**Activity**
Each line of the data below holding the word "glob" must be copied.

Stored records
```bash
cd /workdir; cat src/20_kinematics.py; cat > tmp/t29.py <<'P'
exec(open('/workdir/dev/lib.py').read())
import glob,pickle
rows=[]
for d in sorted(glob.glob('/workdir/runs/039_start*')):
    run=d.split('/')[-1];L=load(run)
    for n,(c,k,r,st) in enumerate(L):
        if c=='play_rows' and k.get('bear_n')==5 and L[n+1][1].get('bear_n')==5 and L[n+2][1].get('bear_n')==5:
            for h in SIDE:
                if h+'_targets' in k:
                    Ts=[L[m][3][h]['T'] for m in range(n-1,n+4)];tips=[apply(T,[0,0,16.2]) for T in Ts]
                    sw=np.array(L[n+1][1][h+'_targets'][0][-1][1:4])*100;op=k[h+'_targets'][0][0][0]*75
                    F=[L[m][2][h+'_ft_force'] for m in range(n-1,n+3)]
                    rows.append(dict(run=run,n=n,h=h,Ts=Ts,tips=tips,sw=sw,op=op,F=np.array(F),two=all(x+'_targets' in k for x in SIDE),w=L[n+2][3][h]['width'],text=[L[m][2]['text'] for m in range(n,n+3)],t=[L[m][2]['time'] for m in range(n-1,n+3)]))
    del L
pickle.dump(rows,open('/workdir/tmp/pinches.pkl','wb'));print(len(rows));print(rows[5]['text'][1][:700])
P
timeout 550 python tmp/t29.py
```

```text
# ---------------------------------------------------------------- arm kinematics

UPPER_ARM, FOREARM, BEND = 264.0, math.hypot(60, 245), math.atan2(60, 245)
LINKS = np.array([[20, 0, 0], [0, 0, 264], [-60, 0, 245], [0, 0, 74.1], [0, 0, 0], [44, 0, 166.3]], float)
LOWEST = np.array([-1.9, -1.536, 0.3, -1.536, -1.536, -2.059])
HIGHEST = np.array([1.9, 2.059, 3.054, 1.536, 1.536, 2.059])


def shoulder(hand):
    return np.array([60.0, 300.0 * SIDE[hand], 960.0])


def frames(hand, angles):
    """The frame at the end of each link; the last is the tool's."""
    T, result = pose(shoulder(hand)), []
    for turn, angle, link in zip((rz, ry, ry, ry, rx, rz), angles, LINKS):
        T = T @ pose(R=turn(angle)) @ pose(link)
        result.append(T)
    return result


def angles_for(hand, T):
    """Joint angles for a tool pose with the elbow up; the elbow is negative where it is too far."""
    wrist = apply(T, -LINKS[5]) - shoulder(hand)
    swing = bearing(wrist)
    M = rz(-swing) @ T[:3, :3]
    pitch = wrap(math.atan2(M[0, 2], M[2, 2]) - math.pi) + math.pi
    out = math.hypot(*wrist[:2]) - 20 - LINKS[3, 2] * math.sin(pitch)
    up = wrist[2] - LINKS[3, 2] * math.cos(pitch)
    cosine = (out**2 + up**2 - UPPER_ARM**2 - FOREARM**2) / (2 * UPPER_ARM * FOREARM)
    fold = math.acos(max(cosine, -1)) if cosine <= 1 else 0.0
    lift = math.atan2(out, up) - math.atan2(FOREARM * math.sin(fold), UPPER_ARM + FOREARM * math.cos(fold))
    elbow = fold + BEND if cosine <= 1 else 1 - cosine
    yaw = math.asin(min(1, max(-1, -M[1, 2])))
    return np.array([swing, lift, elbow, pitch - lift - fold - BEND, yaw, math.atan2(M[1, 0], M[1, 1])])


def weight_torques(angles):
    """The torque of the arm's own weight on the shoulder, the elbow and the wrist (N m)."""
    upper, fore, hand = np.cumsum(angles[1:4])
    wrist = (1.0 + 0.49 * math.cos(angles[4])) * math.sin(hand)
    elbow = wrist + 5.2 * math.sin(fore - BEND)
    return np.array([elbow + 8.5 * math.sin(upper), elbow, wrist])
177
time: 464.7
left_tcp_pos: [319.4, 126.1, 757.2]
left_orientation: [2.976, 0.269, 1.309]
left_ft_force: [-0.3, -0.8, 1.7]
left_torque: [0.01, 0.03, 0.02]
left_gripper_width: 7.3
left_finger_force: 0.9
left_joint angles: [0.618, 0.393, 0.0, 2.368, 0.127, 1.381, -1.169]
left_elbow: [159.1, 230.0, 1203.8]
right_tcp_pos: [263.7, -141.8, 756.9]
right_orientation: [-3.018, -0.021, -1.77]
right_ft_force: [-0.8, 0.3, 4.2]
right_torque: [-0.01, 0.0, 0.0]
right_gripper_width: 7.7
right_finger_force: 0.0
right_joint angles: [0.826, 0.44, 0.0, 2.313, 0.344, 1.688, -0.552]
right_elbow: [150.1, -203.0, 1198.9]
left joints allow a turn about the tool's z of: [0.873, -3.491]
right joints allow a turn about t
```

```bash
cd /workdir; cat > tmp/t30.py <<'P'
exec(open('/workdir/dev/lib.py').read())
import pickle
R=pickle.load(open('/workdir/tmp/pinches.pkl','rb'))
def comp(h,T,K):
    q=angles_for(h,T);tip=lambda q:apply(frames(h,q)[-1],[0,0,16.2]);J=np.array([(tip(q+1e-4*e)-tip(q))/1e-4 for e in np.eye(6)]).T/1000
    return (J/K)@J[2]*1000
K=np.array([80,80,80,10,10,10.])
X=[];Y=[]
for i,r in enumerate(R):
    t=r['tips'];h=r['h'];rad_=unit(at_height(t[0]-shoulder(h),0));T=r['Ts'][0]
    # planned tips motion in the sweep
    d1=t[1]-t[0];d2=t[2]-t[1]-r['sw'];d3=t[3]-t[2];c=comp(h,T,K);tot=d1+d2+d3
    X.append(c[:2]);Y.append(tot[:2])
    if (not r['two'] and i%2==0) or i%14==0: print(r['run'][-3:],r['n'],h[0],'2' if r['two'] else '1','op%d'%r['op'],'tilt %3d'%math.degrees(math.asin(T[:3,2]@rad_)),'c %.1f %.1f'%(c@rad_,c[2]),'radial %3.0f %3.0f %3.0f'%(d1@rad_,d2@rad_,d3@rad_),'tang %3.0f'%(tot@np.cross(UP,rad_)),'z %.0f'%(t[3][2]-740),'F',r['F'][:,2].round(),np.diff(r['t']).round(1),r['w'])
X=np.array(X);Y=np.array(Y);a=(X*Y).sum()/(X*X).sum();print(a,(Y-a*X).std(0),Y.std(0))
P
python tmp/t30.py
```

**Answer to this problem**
import glob,pickle
for d in sorted(glob.glob('/workdir/runs/039_start*')):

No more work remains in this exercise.